Humble, jumbled pains I offer up for divine
sorting.
I should start at the beginning explaining how I
got here
But you should know all of this, they tell me
you are all-seeing,
All knowing… so I won’t tell you what you
all ready know…
I will only ask that you listen the inane
ramblings
I offer my ceiling as if it were you… or him…
I know I am intruding on your follower’s
terrain.
And now I turn to you when I have nowhere else
to turn
And I don’t feel like rolling from side to
side because
I can’t run fast enough to catch sleep
I don’t feel… a strange lovely phrase.
If only… no I feel too much… and I am
strained.
So I offer up my humble, jumbled pains…
I know you may not be listening to my words
but I have fallen into this same bittersweet
situation.
I love and it isn’t returned… I desire and
he seems to…
but you know that… you have seen that… you
are seeing it…
and you hear it every night that he isn’t
here.
I am not sure if I am asking for advice…
I am not sure I would listen if it was given…
but you know that…
I guess I am only asking for someone to listen.
To hear without offering up trite idioms….
Empty proverbs… that could answer any problem
Those who haven’t been where I am… they
care…
they are only trying to protect me… but from
what?
From him? From me? From feeling?
I haven’t felt in so long… and now it is all
I do…
Are you still there? Are you still listening?
Do you hear my words? My humble, jumbled
feelings?
Do you care like they say you do… are really
listening?
Do you believe in my without asking me to
believe in you?
He believes in me… He tells me I am strong…

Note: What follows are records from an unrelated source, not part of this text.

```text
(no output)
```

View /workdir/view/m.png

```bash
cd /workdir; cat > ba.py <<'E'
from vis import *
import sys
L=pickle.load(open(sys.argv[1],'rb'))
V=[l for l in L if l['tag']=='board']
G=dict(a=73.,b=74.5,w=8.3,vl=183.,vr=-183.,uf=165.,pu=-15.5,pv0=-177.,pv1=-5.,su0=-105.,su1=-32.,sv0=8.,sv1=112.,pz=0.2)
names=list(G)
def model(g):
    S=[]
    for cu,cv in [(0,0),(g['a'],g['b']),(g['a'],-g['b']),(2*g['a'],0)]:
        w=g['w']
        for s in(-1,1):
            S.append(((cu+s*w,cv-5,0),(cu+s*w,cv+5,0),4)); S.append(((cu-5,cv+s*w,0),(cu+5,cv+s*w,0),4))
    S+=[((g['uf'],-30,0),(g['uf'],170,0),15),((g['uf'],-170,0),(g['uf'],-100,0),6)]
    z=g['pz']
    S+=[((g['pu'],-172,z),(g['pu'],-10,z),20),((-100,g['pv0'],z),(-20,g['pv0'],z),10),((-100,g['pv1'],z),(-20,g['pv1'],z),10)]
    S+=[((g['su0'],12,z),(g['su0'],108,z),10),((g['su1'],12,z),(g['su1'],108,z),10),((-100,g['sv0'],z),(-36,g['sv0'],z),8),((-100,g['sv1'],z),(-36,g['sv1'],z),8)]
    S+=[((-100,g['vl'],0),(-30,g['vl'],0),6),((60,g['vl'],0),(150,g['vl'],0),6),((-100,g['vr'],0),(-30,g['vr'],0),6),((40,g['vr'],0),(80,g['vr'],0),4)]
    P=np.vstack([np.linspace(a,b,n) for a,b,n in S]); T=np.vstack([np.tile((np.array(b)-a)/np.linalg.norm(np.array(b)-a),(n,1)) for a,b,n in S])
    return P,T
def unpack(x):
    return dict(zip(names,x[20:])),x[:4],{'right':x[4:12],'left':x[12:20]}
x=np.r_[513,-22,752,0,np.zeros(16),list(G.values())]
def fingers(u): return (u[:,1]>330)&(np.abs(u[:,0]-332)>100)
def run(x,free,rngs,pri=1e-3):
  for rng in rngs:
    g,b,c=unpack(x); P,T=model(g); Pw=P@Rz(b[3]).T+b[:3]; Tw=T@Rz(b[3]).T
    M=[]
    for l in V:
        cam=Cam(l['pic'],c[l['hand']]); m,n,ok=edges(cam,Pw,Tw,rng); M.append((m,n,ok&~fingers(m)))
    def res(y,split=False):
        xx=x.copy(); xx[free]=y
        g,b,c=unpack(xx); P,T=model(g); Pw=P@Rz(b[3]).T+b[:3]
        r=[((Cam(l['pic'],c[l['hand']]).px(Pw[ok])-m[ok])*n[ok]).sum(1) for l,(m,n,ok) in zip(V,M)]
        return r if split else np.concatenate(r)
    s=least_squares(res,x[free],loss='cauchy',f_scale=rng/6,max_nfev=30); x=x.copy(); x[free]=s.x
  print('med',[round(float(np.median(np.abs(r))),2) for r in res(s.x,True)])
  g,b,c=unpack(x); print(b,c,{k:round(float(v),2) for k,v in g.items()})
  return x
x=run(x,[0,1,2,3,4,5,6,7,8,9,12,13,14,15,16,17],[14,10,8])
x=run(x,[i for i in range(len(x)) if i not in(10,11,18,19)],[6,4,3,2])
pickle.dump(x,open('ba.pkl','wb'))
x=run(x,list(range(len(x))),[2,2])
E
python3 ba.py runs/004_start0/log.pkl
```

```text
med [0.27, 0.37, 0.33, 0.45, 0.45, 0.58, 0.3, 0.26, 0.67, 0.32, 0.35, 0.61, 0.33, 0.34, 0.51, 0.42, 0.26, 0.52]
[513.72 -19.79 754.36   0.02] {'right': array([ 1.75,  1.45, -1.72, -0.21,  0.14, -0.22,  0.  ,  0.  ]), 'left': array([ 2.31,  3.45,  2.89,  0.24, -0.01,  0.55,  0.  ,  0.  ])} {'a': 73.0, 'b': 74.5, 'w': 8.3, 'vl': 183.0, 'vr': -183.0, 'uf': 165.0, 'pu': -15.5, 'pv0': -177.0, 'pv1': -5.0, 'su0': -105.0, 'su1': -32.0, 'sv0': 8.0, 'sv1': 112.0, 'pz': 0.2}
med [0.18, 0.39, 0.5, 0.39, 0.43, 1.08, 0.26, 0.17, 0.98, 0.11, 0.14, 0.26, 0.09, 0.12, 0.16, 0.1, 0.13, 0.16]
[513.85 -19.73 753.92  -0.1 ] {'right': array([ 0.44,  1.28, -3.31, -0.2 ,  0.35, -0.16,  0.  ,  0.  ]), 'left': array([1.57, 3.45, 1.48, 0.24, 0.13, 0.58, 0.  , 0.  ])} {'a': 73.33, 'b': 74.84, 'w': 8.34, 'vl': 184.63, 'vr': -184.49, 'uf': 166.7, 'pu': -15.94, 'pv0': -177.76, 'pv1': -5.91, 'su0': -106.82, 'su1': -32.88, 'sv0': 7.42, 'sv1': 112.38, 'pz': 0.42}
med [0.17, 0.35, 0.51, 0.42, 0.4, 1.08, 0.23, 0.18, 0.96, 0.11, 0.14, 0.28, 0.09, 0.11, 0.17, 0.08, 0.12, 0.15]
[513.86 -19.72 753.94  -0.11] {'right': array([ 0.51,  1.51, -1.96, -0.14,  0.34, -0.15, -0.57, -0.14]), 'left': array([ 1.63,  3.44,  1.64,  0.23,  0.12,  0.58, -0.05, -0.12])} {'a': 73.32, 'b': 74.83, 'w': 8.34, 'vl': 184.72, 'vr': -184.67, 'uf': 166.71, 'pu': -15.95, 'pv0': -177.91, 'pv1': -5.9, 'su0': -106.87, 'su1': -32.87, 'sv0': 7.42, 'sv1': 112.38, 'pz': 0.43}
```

He tells me I am stronger then I believe… and
I don’t
I don’t believe in a lot anymore… but I
feel… I feel too much
So I am here asking you to listen to my humble,
jumbled feelings…
When I can’t bring myself to listen to you…
Then again I don’t listen to him all of the
time…
I want to remain free yet chained to him
and that is why I allow myself to fall every
time
Allow the ground to fade from beneath my feet
Allow the world to loose it’s muddied moral
grays
So I will believe you have been listening to me,
believing in me patiently in the way he does…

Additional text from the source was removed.